As equipas da organização médico-humanitária documentaram ainda níveis substanciais de violência contra mulheres e crianças – 29% eram menores, o mais novo com 8 anos, e 18% eram mulheres.
A líder da equipa médica da MSF no Geo Barents, Stephanie Hofstetter, explica que “as mais prevalentes consequências para a saúde das ocorrências de violência registadas estão ligadas a traumatismos contusos, queimaduras, fraturas, ferimentos na cabeça, ferimentos relacionados com violência sexual, transtornos de saúde mental”. “Outras consequências incluem deficiência física de longa duração, gravidez, desnutrição e dor crónica”, acrescenta.
A MSF desenvolve atividades de buscas e salvamento no Mediterrâneo central desde 2015, tendo trabalhado já com oito navios diferentes, sozinha ou em parceria com outras ONG. Nestes cerca de sete anos, as equipas de buscas e salvamento da MSF no Mediterrâneo central prestaram assistência a mais de 80.000 pessoas.
A embarcação com que a organização médico-humanitária está atualmente a operar, o Geo Barents, navegou já por 11 vezes até à zona de buscas e salvamento, entre junho de 2021 e maio de 2022 – foram feitas 47 operações de salvamento e resgatadas 3.138 pessoas e recuperados os corpos de mais outras dez que morreram no mar. De entre as pessoas resgatadas pela MSF no Mediterrâneo central neste último ano, 34% eram crianças e delas 89% eram menores não acompanhados ou que estavam separados das suas famílias. A bordo deste navio foram providenciadas 6 536 consultas de cuidados primários de saúde, de saúde sexual e reprodutiva e de saúde m
Ignorados pedidos da MSF para desembarque em local seguro
Desde o início das operações de buscas e salvamento com o Geo Barents em junho de 2021, a MSF tem também continuado a observar a normalização dos impasses no mar e a angústia que é gerada por esta prática.

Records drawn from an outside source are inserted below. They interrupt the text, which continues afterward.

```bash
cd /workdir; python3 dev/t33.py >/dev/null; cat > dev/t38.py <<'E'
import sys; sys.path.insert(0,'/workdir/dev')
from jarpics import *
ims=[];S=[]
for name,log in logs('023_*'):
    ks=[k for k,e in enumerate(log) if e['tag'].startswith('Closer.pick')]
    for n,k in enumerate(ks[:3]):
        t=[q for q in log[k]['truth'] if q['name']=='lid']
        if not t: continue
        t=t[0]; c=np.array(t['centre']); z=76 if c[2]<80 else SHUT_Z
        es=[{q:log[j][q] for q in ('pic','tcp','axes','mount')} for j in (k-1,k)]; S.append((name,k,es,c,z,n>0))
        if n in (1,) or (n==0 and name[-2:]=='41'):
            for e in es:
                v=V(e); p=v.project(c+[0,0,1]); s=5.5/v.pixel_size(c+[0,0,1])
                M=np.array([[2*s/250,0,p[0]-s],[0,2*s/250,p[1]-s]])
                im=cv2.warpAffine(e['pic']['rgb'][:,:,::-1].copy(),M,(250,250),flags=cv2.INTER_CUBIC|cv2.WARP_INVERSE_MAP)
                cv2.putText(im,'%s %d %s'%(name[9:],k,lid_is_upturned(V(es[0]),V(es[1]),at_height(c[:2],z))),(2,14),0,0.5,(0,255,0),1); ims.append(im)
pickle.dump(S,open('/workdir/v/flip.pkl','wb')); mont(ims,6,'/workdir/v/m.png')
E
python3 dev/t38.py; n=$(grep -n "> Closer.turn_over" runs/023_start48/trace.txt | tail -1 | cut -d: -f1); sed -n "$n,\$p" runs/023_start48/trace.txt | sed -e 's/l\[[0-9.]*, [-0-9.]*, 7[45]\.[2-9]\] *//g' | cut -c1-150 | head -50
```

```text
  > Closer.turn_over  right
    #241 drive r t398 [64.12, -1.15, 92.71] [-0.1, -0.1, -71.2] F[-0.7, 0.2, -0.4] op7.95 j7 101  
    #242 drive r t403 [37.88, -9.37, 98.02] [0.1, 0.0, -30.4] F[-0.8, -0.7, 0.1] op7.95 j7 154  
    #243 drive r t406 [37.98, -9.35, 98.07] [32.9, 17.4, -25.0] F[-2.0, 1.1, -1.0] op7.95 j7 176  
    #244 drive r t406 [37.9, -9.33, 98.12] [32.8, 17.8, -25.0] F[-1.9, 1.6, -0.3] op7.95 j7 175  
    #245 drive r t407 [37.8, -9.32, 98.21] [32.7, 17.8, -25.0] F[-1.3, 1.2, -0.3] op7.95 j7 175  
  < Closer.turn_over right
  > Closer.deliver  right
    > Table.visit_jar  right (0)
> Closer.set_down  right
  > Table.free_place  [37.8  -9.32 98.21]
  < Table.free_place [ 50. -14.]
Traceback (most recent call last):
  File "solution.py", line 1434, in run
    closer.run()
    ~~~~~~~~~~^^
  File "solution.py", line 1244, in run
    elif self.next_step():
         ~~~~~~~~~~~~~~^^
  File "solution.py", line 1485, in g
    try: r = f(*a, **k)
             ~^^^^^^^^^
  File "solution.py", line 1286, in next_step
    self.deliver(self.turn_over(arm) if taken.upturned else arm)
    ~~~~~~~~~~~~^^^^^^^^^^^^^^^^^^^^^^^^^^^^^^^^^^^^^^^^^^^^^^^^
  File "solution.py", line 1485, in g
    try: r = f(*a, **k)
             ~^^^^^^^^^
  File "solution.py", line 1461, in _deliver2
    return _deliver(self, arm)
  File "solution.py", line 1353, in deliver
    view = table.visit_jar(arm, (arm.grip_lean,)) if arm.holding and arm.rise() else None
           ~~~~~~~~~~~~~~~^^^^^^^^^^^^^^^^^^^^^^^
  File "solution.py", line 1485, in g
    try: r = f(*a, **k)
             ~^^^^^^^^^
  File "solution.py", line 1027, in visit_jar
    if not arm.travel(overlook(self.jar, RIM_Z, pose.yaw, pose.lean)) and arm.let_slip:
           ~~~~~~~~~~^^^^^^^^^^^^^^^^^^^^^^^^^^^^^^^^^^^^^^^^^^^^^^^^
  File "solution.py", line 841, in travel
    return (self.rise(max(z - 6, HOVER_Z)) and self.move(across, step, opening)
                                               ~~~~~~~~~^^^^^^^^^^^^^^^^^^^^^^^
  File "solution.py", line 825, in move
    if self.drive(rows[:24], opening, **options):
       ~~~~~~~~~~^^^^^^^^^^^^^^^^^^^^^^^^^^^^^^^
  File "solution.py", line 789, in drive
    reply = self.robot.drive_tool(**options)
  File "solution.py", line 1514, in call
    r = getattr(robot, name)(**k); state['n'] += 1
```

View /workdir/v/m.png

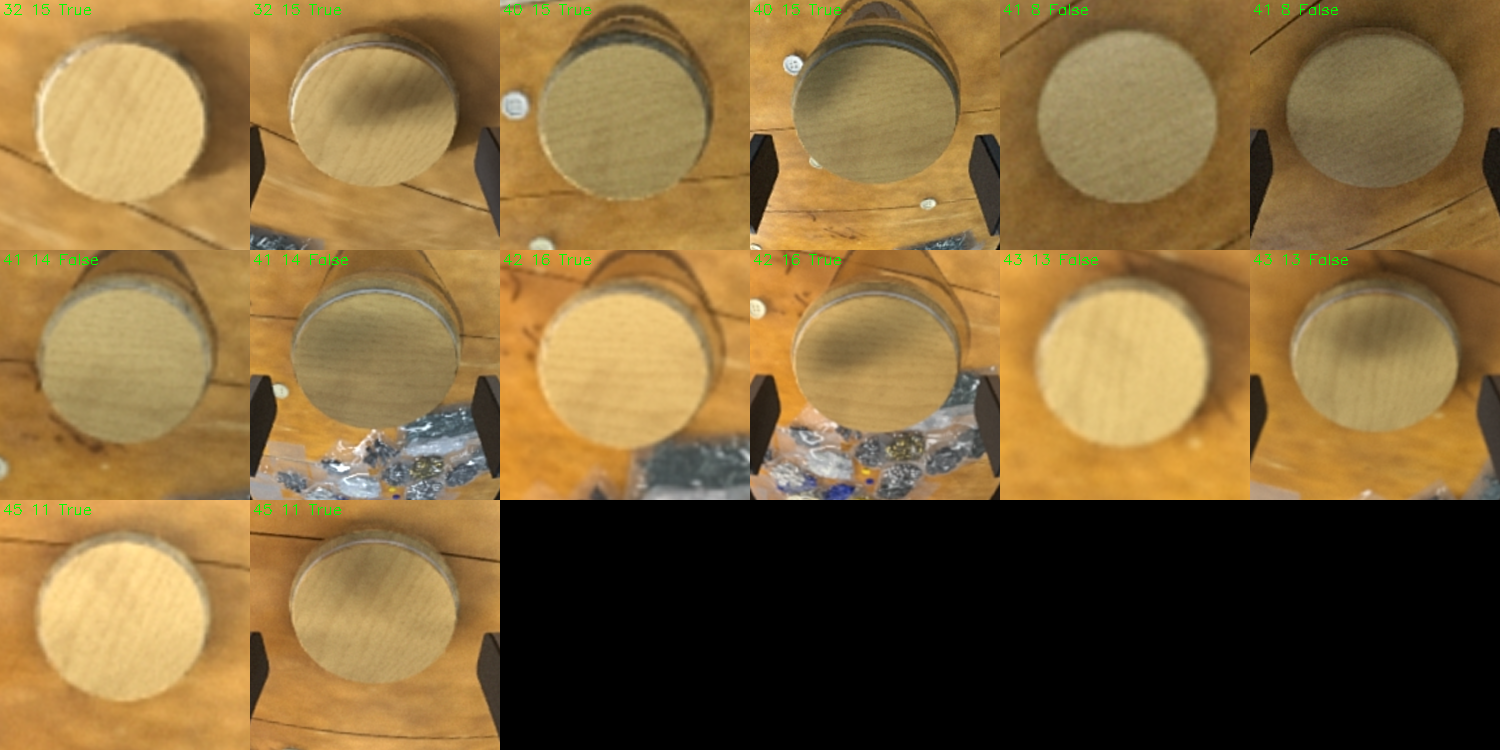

Os pedidos das equipas da MSF para atribuição de um local seguro para o desembarque de sobreviventes têm sido sistematicamente ignorados ou recusados pelas autoridades de Malta, enquanto que os que são dirigidos às autoridades de Itália são respondidos com cada vez maiores demoras. Os impasses no mar impedem o acesso imediato a uma avaliação completa das necessidades médicas e de proteção e prolongam o sofrimento dos sobreviventes.
Mudar esta política mortal de migrações é não apenas necessário, mas também possível. A Europa tem demonstrado no contexto da crise na Ucrânia que pode levar a cabo uma abordagem humana nas migrações forçadas. A proteção da vida de todas as pessoas deve ser aplicada independentemente da raça, género, país de origem, convicções políticas ou religiosas, e tratamento igual – com respeito pelos direitos e dignidade das pessoas – tem de ser dado a quem procura a segurança às portas da Europa.